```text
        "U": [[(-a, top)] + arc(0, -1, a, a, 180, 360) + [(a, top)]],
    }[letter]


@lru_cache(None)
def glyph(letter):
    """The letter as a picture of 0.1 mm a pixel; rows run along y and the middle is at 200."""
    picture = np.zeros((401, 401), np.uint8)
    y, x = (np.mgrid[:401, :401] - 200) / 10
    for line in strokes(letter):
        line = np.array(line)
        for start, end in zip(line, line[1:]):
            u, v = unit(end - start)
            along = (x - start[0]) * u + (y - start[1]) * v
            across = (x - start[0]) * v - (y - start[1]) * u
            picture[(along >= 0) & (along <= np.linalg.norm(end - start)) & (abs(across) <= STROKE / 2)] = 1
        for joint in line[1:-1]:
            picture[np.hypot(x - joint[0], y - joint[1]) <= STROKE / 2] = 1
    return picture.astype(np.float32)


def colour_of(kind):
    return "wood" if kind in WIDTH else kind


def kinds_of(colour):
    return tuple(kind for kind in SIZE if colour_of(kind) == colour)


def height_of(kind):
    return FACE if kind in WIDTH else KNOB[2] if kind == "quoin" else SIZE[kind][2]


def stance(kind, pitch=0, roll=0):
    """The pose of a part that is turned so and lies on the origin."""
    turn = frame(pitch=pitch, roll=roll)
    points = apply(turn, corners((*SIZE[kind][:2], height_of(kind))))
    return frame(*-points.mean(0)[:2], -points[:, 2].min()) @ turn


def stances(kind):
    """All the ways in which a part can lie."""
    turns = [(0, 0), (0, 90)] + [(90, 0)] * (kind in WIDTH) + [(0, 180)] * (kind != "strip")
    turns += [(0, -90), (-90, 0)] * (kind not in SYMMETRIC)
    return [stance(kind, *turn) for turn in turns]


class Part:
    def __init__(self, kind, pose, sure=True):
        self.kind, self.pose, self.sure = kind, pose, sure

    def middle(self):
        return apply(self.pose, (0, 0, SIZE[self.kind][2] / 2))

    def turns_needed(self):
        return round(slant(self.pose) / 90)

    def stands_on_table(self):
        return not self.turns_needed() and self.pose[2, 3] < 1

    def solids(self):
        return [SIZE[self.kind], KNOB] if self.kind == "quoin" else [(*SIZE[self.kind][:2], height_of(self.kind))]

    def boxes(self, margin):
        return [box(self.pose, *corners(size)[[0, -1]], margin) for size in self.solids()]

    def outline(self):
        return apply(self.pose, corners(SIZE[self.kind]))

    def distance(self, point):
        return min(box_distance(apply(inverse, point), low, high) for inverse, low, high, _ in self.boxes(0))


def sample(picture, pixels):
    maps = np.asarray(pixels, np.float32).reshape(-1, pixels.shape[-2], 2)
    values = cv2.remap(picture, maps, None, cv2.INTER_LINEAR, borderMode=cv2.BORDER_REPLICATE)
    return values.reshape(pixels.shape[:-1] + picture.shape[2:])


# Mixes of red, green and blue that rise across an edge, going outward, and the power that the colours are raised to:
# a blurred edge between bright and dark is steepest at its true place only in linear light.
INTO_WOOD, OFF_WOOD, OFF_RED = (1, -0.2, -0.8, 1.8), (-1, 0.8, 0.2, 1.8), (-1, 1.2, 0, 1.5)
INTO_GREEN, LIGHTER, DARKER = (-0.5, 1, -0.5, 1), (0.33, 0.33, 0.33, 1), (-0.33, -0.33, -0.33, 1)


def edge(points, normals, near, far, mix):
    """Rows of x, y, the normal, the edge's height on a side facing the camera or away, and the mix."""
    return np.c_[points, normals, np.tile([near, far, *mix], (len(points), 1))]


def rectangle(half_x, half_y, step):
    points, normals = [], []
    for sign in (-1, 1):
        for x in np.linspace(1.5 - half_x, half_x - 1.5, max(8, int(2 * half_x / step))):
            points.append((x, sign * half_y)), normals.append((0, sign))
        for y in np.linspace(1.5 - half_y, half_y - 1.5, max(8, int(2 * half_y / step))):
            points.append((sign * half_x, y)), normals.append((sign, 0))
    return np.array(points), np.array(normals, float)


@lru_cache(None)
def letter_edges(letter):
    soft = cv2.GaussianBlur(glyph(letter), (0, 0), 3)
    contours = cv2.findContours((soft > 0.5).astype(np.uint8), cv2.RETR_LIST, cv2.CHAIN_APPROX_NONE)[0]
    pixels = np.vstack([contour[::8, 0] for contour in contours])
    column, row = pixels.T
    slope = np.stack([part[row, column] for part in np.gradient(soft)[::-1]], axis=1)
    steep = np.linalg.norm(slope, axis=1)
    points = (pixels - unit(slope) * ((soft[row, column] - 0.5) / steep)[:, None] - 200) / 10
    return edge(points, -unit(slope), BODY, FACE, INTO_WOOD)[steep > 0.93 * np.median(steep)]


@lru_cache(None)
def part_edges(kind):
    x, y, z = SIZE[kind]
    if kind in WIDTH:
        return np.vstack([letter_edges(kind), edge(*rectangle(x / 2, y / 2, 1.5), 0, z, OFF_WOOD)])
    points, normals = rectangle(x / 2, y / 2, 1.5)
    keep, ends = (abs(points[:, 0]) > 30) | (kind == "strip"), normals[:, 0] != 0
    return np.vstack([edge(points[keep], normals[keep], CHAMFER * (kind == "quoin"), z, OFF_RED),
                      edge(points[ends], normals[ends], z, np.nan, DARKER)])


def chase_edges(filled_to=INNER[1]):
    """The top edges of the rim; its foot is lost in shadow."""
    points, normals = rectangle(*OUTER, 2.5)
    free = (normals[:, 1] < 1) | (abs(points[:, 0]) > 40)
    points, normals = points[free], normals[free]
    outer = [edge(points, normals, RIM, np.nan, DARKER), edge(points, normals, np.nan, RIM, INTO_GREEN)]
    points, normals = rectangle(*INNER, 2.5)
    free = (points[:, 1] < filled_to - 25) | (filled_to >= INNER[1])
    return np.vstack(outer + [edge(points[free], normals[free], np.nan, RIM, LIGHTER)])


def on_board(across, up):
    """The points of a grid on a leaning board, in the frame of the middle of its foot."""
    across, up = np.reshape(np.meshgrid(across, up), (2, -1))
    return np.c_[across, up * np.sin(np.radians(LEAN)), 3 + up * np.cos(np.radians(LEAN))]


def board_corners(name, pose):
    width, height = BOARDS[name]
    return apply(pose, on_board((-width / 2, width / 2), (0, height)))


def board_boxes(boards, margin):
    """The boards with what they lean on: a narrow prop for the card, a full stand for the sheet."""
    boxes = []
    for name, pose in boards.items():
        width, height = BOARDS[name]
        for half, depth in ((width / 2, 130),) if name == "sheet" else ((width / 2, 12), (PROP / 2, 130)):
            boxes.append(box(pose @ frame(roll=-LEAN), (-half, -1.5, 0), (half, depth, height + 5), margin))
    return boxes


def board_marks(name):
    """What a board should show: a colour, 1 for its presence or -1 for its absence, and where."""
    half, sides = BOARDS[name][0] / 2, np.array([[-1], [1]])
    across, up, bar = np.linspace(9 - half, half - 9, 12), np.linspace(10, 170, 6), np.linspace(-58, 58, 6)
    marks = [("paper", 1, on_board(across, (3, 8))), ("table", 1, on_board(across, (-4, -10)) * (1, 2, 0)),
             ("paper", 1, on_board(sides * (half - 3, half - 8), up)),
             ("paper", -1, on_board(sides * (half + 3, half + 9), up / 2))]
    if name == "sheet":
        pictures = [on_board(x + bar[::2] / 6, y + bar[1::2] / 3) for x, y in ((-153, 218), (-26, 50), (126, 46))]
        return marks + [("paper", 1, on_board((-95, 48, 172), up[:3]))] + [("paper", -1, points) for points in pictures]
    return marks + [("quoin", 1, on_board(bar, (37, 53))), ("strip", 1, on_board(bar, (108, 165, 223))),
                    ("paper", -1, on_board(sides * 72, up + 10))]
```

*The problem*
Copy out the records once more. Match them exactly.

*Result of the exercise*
```text
        "U": [[(-a, top)] + arc(0, -1, a, a, 180, 360) + [(a, top)]],
    }[letter]


@lru_cache(None)
def glyph(letter):
    """The letter as a picture of 0.1 mm a pixel; rows run along y and the middle is at 200."""
    picture = np.zeros((401, 401), np.uint8)
    y, x = (np.mgrid[:401, :401] - 200) / 10
    for line in strokes(letter):
        line = np.array(line)
        for start, end in zip(line, line[1:]):
            u, v = unit(end - start)
            along = (x - start[0]) * u + (y - start[1]) * v
            across = (x - start[0]) * v - (y - start[1]) * u
            picture[(along >= 0) & (along <= np.linalg.norm(end - start)) & (abs(across) <= STROKE / 2)] = 1
        for joint in line[1:-1]:
            picture[np.hypot(x - joint[0], y - joint[1]) <= STROKE / 2] = 1
    return picture.astype(np.float32)


def colour_of(kind):
    return "wood" if kind in WIDTH else kind


def kinds_of(colour):
    return tuple(kind for kind in SIZE if colour_of(kind) == colour)


def height_of(kind):
    return FACE if kind in WIDTH else KNOB[2] if kind == "quoin" else SIZE[kind][2]


def stance(kind, pitch=0, roll=0):
    """The pose of a part that is turned so and lies on the origin."""
    turn = frame(pitch=pitch, roll=roll)
    points = apply(turn, corners((*SIZE[kind][:2], height_of(kind))))
    return frame(*-points.mean(0)[:2], -points[:, 2].min()) @ turn


def stances(kind):
    """All the ways in which a part can lie."""
    turns = [(0, 0), (0, 90)] + [(90, 0)] * (kind in WIDTH) + [(0, 180)] * (kind != "strip")
    turns += [(0, -90), (-90, 0)] * (kind not in SYMMETRIC)
    return [stance(kind, *turn) for turn in turns]


class Part:
    def __init__(self, kind, pose, sure=True):
        self.kind, self.pose, self.sure = kind, pose, sure

    def middle(self):
        return apply(self.pose, (0, 0, SIZE[self.kind][2] / 2))

    def turns_needed(self):
        return round(slant(self.pose) / 90)

    def stands_on_table(self):
        return not self.turns_needed() and self.pose[2, 3] < 1

    def solids(self):
        return [SIZE[self.kind], KNOB] if self.kind == "quoin" else [(*SIZE[self.kind][:2], height_of(self.kind))]

    def boxes(self, margin):
        return [box(self.pose, *corners(size)[[0, -1]], margin) for size in self.solids()]

    def outline(self):
        return apply(self.pose, corners(SIZE[self.kind]))

    def distance(self, point):
        return min(box_distance(apply(inverse, point), low, high) for inverse, low, high, _ in self.boxes(0))


def sample(picture, pixels):
    maps = np.asarray(pixels, np.float32).reshape(-1, pixels.shape[-2], 2)
    values = cv2.remap(picture, maps, None, cv2.INTER_LINEAR, borderMode=cv2.BORDER_REPLICATE)
    return values.reshape(pixels.shape[:-1] + picture.shape[2:])


# Mixes of red, green and blue that rise across an edge, going outward, and the power that the colours are raised to:
# a blurred edge between bright and dark is steepest at its true place only in linear light.
INTO_WOOD, OFF_WOOD, OFF_RED = (1, -0.2, -0.8, 1.8), (-1, 0.8, 0.2, 1.8), (-1, 1.2, 0, 1.5)
INTO_GREEN, LIGHTER, DARKER = (-0.5, 1, -0.5, 1), (0.33, 0.33, 0.33, 1), (-0.33, -0.33, -0.33, 1)


def edge(points, normals, near, far, mix):
    """Rows of x, y, the normal, the edge's height on a side facing the camera or away, and the mix."""
    return np.c_[points, normals, np.tile([near, far, *mix], (len(points), 1))]


def rectangle(half_x, half_y, step):
    points, normals = [], []
    for sign in (-1, 1):
        for x in np.linspace(1.5 - half_x, half_x - 1.5, max(8, int(2 * half_x / step))):
            points.append((x, sign * half_y)), normals.append((0, sign))
        for y in np.linspace(1.5 - half_y, half_y - 1.5, max(8, int(2 * half_y / step))):
            points.append((sign * half_x, y)), normals.append((sign, 0))
    return np.array(points), np.array(normals, float)


@lru_cache(None)
def letter_edges(letter):
    soft = cv2.GaussianBlur(glyph(letter), (0, 0), 3)
    contours = cv2.findContours((soft > 0.5).astype(np.uint8), cv2.RETR_LIST, cv2.CHAIN_APPROX_NONE)[0]
    pixels = np.vstack([contour[::8, 0] for contour in contours])
    column, row = pixels.T
    slope = np.stack([part[row, column] for part in np.gradient(soft)[::-1]], axis=1)
    steep = np.linalg.norm(slope, axis=1)
    points = (pixels - unit(slope) * ((soft[row, column] - 0.5) / steep)[:, None] - 200) / 10
    return edge(points, -unit(slope), BODY, FACE, INTO_WOOD)[steep > 0.93 * np.median(steep)]


@lru_cache(None)
def part_edges(kind):
    x, y, z = SIZE[kind]
    if kind in WIDTH:
        return np.vstack([letter_edges(kind), edge(*rectangle(x / 2, y / 2, 1.5), 0, z, OFF_WOOD)])
    points, normals = rectangle(x / 2, y / 2, 1.5)
    keep, ends = (abs(points[:, 0]) > 30) | (kind == "strip"), normals[:, 0] != 0
    return np.vstack([edge(points[keep], normals[keep], CHAMFER * (kind == "quoin"), z, OFF_RED),
                      edge(points[ends], normals[ends], z, np.nan, DARKER)])


def chase_edges(filled_to=INNER[1]):
    """The top edges of the rim; its foot is lost in shadow."""
    points, normals = rectangle(*OUTER, 2.5)
    free = (normals[:, 1] < 1) | (abs(points[:, 0]) > 40)
    points, normals = points[free], normals[free]
    outer = [edge(points, normals, RIM, np.nan, DARKER), edge(points, normals, np.nan, RIM, INTO_GREEN)]
    points, normals = rectangle(*INNER, 2.5)
    free = (points[:, 1] < filled_to - 25) | (filled_to >= INNER[1])
    return np.vstack(outer + [edge(points[free], normals[free], np.nan, RIM, LIGHTER)])


def on_board(across, up):
    """The points of a grid on a leaning board, in the frame of the middle of its foot."""
    across, up = np.reshape(np.meshgrid(across, up), (2, -1))
    return np.c_[across, up * np.sin(np.radians(LEAN)), 3 + up * np.cos(np.radians(LEAN))]


def board_corners(name, pose):
    width, height = BOARDS[name]
    return apply(pose, on_board((-width / 2, width / 2), (0, height)))


def board_boxes(boards, margin):
    """The boards with what they lean on: a narrow prop for the card, a full stand for the sheet."""
    boxes = []
    for name, pose in boards.items():
        width, height = BOARDS[name]
        for half, depth in ((width / 2, 130),) if name == "sheet" else ((width / 2, 12), (PROP / 2, 130)):
            boxes.append(box(pose @ frame(roll=-LEAN), (-half, -1.5, 0), (half, depth, height + 5), margin))
    return boxes


def board_marks(name):
    """What a board should show: a colour, 1 for its presence or -1 for its absence, and where."""
    half, sides = BOARDS[name][0] / 2, np.array([[-1], [1]])
    across, up, bar = np.linspace(9 - half, half - 9, 12), np.linspace(10, 170, 6), np.linspace(-58, 58, 6)
    marks = [("paper", 1, on_board(across, (3, 8))), ("table", 1, on_board(across, (-4, -10)) * (1, 2, 0)),
             ("paper", 1, on_board(sides * (half - 3, half - 8), up)),
             ("paper", -1, on_board(sides * (half + 3, half + 9), up / 2))]
    if name == "sheet":
        pictures = [on_board(x + bar[::2] / 6, y + bar[1::2] / 3) for x, y in ((-153, 218), (-26, 50), (126, 46))]
        return marks + [("paper", 1, on_board((-95, 48, 172), up[:3]))] + [("paper", -1, points) for points in pictures]
    return marks + [("quoin", 1, on_board(bar, (37, 53))), ("strip", 1, on_board(bar, (108, 165, 223))),
                    ("paper", -1, on_board(sides * 72, up + 10))]
```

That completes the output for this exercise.